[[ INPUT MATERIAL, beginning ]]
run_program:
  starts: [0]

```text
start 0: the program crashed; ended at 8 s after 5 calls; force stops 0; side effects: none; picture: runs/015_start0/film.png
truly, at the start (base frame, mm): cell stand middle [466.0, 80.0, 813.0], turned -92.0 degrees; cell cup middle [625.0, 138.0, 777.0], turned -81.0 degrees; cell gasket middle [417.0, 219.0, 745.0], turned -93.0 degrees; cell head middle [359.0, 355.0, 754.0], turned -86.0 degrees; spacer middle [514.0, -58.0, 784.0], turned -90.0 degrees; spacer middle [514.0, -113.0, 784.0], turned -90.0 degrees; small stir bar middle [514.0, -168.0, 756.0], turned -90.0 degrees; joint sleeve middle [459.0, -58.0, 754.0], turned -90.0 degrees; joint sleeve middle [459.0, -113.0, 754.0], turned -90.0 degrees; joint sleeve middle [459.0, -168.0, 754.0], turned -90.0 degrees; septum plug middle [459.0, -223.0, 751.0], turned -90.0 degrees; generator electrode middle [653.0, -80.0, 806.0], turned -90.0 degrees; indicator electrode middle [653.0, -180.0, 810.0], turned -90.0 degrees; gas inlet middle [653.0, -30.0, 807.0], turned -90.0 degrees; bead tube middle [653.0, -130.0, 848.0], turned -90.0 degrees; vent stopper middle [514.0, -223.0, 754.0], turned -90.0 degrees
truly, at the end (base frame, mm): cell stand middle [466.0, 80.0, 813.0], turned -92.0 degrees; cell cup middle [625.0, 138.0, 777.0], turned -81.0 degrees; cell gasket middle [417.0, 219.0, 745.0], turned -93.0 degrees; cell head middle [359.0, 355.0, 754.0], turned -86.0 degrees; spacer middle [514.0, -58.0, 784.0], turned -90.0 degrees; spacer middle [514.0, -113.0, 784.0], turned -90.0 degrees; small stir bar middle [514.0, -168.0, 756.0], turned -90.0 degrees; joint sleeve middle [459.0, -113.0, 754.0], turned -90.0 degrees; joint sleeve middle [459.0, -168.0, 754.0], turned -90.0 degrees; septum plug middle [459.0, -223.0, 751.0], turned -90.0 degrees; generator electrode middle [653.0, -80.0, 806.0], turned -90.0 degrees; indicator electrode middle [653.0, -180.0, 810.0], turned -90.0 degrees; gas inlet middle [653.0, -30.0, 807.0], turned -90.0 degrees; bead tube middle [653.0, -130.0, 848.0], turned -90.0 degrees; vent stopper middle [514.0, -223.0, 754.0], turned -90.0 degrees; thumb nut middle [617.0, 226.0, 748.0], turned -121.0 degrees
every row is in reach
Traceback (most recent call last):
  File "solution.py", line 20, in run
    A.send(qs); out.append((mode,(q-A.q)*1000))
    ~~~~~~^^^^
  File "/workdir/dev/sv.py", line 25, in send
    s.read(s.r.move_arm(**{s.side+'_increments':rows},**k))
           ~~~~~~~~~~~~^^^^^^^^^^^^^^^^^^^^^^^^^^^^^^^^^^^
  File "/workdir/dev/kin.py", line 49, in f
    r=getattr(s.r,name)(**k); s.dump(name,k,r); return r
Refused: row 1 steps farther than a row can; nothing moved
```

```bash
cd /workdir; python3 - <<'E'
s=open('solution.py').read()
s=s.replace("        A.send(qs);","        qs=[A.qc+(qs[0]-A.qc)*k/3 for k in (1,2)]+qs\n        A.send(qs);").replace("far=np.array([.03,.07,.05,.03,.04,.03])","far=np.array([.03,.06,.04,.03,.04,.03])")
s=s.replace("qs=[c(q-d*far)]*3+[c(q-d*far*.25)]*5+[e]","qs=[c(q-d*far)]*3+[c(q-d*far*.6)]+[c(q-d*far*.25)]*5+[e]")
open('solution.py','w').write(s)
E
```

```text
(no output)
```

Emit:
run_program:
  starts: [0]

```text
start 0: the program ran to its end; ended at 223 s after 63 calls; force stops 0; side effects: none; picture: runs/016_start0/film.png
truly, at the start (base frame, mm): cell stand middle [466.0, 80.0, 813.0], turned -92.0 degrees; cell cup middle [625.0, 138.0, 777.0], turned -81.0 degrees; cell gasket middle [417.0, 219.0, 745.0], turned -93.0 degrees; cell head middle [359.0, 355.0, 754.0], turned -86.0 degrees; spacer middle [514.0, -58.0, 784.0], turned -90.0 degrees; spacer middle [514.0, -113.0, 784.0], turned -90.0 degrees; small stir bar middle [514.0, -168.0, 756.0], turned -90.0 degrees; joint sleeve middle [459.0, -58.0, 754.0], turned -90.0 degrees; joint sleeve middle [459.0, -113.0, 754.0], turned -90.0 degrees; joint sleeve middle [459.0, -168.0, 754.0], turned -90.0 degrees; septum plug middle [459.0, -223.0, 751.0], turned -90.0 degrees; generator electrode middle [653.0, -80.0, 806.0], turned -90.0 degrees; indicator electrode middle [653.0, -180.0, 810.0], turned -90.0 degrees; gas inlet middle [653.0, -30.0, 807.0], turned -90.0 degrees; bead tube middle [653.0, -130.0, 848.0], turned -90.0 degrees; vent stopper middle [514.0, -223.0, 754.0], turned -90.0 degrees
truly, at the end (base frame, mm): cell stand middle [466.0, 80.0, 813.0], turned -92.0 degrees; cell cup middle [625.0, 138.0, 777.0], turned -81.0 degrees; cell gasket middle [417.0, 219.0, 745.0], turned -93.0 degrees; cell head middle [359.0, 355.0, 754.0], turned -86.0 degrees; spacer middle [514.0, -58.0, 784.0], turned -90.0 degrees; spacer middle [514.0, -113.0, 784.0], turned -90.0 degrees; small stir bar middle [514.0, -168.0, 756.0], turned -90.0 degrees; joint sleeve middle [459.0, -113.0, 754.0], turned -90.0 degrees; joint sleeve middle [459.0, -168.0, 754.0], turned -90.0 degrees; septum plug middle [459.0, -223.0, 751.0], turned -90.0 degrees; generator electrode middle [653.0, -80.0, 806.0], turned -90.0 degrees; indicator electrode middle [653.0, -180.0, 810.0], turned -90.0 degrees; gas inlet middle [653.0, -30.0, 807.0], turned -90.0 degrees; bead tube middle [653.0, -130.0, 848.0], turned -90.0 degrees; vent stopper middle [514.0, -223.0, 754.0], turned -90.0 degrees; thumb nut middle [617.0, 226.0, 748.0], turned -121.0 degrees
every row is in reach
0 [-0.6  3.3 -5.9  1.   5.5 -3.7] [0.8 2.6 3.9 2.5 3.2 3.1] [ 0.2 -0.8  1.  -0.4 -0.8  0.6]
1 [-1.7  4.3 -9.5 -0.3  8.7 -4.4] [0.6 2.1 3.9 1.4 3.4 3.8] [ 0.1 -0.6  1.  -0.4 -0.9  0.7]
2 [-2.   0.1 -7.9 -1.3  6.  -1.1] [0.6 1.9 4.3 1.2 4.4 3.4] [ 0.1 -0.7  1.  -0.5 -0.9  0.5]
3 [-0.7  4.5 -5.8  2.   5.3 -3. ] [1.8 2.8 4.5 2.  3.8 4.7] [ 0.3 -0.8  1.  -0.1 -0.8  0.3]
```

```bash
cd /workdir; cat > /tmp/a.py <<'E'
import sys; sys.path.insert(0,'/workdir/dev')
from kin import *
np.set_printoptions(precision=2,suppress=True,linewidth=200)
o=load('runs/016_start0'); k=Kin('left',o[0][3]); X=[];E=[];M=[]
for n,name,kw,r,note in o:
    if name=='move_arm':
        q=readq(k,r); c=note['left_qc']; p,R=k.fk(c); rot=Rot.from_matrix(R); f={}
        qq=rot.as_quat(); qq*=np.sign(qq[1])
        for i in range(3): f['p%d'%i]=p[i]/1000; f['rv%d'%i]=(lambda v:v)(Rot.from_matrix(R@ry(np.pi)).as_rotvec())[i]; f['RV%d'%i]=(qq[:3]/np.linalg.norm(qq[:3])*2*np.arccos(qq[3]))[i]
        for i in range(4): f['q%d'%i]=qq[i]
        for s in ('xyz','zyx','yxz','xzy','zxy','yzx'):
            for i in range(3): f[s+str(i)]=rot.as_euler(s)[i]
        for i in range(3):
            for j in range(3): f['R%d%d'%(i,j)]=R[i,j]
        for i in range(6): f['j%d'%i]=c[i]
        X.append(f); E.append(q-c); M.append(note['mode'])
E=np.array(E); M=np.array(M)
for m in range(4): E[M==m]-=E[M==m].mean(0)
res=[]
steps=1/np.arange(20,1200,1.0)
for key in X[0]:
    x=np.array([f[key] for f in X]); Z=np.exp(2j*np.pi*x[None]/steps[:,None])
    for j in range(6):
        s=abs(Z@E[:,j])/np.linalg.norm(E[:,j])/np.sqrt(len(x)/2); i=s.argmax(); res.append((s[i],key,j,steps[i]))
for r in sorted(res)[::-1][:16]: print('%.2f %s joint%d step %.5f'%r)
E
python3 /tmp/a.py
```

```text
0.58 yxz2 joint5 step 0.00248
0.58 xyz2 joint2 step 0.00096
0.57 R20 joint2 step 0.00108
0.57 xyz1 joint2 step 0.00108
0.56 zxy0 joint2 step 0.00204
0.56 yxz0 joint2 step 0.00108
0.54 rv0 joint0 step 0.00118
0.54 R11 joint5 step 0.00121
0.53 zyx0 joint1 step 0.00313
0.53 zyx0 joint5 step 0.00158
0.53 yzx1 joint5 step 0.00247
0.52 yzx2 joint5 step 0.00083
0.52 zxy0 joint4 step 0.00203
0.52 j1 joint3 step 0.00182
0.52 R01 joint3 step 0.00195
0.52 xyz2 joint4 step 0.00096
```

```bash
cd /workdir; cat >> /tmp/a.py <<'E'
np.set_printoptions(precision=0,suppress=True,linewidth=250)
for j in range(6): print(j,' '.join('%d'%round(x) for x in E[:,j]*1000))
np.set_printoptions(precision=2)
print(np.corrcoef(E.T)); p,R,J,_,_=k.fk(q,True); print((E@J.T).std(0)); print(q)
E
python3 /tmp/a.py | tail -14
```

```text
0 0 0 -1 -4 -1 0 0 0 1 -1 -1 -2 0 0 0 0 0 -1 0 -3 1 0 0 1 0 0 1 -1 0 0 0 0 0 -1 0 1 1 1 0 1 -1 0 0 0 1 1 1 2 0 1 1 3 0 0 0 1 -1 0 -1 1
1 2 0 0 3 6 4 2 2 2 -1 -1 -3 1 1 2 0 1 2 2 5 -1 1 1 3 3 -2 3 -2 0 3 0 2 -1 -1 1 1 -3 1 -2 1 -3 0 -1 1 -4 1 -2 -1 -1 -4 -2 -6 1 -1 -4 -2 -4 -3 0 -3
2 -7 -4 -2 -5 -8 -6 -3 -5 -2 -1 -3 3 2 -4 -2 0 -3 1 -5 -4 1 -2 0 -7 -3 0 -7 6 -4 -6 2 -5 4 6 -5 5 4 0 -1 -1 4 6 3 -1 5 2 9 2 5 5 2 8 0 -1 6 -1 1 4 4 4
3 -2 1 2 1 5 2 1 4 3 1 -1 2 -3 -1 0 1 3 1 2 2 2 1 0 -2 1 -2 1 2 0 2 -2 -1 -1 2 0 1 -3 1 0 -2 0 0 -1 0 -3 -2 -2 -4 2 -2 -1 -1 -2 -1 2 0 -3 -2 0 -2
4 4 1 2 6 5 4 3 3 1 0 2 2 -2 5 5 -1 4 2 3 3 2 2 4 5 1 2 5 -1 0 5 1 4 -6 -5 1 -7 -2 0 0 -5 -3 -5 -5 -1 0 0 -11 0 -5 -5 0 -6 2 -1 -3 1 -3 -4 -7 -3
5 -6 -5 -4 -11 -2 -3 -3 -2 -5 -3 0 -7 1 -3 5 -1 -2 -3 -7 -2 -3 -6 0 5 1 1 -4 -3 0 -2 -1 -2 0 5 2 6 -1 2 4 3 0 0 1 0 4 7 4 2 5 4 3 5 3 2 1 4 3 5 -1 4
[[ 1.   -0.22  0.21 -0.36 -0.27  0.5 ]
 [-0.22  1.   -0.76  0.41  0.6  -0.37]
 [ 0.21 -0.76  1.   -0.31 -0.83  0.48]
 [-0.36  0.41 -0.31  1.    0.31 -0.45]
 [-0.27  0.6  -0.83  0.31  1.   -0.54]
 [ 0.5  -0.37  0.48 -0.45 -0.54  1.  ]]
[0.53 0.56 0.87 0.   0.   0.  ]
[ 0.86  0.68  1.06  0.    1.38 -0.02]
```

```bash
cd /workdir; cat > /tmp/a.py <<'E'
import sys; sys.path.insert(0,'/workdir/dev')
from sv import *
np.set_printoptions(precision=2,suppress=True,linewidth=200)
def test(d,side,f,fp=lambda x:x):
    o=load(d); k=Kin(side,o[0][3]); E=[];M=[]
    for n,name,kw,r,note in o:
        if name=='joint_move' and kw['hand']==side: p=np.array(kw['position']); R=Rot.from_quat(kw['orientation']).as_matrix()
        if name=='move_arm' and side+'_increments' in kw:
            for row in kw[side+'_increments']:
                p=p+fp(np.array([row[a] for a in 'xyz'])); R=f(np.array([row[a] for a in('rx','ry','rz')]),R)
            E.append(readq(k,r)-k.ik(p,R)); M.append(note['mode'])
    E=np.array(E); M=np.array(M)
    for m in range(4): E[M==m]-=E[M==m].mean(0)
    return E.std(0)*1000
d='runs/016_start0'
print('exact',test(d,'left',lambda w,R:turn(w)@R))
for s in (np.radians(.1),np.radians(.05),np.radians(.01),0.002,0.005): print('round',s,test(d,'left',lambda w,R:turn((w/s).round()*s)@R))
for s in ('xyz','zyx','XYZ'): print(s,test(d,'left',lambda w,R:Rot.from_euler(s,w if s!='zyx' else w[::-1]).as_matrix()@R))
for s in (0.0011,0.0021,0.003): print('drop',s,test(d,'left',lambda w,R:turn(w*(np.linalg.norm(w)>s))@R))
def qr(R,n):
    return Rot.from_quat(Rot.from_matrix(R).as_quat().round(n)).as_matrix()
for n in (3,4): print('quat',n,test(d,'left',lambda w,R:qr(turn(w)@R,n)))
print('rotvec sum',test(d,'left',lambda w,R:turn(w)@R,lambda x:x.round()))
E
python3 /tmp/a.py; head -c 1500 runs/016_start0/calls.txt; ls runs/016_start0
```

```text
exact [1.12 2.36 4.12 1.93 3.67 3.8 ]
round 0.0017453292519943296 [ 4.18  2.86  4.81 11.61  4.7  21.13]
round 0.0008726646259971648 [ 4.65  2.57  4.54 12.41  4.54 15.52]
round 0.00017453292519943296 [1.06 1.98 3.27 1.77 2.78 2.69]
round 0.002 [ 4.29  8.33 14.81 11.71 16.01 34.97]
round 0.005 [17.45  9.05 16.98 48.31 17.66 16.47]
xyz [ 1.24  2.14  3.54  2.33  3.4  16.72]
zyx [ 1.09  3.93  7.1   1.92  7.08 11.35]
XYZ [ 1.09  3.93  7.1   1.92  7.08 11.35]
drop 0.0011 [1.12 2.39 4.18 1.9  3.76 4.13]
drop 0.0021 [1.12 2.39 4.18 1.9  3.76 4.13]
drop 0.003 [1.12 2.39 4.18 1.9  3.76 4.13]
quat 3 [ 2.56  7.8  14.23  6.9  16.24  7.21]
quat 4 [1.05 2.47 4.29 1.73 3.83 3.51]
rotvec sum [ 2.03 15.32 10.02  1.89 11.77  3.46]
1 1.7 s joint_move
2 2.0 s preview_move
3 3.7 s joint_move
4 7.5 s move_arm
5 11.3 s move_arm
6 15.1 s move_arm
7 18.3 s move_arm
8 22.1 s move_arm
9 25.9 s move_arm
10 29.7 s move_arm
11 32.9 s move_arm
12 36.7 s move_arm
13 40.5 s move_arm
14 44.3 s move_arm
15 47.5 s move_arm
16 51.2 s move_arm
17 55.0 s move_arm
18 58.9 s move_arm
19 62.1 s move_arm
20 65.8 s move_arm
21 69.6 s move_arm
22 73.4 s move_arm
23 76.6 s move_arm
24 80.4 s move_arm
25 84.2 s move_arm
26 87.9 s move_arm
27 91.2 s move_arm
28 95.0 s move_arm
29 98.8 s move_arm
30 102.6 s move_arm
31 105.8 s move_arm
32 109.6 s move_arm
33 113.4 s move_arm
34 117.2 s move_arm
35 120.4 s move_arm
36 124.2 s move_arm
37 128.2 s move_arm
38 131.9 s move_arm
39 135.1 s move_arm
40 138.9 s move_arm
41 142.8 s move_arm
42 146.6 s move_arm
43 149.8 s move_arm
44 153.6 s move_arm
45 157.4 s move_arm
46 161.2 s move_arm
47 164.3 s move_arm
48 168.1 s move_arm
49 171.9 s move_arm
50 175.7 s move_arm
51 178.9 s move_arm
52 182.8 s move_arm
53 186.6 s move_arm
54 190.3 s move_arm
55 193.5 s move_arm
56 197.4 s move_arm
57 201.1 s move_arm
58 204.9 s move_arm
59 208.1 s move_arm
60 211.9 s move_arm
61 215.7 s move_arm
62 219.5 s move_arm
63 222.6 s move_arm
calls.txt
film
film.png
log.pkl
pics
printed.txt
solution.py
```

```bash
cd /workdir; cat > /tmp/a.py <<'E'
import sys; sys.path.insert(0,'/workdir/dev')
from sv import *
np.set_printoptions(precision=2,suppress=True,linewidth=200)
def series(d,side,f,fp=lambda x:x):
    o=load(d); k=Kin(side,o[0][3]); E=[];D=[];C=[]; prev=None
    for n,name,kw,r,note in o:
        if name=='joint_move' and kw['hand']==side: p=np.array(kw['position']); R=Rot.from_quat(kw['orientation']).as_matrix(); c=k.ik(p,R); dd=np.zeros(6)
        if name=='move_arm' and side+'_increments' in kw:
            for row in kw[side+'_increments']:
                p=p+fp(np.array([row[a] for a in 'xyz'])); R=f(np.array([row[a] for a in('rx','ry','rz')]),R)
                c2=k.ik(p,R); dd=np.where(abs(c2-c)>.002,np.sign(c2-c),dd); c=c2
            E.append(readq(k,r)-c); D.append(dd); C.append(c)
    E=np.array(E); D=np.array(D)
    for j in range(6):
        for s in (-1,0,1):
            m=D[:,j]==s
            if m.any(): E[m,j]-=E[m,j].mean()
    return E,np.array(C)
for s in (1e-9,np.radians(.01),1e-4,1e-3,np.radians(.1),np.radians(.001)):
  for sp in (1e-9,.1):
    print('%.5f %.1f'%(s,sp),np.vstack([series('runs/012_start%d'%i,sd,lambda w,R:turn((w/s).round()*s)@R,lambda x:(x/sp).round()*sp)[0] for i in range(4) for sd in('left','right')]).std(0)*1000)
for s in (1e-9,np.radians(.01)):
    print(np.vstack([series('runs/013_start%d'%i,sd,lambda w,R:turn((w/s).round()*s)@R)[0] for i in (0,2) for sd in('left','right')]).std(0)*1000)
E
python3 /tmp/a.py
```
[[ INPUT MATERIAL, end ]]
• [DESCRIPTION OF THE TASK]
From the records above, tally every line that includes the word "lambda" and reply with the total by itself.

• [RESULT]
11